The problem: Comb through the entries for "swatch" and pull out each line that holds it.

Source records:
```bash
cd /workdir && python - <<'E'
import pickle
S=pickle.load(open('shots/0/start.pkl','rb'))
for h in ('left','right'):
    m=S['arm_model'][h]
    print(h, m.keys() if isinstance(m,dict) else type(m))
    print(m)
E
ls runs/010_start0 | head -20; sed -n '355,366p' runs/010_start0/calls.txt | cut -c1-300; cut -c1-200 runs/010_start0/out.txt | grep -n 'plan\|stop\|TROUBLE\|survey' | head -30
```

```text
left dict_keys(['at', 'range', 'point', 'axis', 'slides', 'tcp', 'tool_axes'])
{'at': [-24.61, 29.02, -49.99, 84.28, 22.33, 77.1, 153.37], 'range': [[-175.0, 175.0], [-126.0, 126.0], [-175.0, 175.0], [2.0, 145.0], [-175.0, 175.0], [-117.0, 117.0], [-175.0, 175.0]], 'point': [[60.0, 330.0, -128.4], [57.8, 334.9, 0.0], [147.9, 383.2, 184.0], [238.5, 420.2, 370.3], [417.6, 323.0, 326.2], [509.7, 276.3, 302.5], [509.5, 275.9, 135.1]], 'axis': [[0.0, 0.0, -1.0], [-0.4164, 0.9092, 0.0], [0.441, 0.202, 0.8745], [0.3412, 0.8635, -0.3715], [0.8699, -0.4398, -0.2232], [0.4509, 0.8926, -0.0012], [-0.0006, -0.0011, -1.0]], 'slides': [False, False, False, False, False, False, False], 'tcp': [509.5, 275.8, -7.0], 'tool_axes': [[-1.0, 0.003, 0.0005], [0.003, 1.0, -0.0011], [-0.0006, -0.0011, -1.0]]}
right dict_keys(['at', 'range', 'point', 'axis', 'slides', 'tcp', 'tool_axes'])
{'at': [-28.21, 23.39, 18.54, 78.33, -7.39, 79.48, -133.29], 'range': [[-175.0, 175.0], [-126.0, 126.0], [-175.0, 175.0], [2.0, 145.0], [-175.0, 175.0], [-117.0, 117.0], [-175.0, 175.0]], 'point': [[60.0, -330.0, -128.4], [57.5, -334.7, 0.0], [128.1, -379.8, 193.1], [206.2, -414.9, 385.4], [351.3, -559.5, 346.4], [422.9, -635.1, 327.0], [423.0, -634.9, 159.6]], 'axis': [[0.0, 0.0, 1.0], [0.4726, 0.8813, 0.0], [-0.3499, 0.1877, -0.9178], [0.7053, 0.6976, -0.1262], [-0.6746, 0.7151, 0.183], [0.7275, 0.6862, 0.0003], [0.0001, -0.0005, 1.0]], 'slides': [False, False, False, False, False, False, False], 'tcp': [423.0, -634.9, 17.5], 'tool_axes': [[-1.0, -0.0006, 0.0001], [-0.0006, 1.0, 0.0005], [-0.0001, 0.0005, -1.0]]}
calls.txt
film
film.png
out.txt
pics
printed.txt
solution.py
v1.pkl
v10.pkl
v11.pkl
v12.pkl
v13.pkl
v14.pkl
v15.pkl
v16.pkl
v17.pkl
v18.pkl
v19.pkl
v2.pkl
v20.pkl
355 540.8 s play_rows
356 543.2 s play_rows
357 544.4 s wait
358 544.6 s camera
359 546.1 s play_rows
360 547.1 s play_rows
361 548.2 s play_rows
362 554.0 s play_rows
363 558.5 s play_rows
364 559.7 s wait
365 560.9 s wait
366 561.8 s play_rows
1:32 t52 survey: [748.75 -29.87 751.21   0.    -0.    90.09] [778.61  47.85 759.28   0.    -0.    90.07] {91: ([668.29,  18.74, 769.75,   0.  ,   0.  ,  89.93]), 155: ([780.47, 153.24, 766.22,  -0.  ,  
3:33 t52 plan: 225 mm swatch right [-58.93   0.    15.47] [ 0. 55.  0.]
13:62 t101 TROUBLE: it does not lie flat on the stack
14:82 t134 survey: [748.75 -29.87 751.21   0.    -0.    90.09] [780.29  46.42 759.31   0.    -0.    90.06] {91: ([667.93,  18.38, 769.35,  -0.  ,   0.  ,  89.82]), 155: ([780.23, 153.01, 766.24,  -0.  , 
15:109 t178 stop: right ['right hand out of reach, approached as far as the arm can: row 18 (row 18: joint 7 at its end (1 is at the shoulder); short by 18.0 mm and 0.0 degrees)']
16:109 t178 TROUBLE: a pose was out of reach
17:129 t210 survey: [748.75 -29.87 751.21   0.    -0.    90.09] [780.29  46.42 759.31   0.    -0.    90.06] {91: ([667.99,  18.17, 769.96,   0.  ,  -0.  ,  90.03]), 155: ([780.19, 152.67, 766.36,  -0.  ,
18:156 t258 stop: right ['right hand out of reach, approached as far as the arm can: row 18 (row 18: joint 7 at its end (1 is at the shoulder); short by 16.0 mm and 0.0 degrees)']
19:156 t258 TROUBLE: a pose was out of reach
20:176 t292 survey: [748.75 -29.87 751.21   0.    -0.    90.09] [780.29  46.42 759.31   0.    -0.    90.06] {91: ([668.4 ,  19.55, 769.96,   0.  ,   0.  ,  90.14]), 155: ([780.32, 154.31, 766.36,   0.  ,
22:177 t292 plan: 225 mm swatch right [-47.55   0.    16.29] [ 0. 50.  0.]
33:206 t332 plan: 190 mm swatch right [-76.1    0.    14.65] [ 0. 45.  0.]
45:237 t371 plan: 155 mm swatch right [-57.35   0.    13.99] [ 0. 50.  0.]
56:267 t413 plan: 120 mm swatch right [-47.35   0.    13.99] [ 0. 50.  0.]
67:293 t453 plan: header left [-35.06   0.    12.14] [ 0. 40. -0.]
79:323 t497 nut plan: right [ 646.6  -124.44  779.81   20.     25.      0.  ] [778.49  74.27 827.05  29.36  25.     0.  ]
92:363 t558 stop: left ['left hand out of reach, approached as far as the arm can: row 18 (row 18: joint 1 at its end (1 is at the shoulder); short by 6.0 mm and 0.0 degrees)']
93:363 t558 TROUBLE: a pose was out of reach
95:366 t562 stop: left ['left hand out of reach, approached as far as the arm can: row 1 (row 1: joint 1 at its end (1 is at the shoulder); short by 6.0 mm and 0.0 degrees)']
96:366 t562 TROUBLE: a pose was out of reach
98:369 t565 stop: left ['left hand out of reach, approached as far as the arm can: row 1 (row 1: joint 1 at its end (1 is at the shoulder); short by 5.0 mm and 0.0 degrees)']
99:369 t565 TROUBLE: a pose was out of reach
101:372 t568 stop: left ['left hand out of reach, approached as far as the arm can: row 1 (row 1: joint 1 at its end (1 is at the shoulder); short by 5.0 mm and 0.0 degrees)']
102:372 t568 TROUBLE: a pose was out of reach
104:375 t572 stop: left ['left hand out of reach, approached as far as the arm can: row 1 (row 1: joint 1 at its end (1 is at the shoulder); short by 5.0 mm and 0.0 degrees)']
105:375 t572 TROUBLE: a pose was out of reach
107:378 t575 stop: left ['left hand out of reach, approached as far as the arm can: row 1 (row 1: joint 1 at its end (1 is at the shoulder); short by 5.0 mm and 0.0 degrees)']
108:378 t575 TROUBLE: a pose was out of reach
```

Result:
3:33 t52 plan: 225 mm swatch right [-58.93   0.    15.47] [ 0. 55.  0.]
22:177 t292 plan: 225 mm swatch right [-47.55   0.    16.29] [ 0. 50.  0.]
33:206 t332 plan: 190 mm swatch right [-76.1    0.    14.65] [ 0. 45.  0.]
45:237 t371 plan: 155 mm swatch right [-57.35   0.    13.99] [ 0. 50.  0.]
56:267 t413 plan: 120 mm swatch right [-47.35   0.    13.99] [ 0. 50.  0.]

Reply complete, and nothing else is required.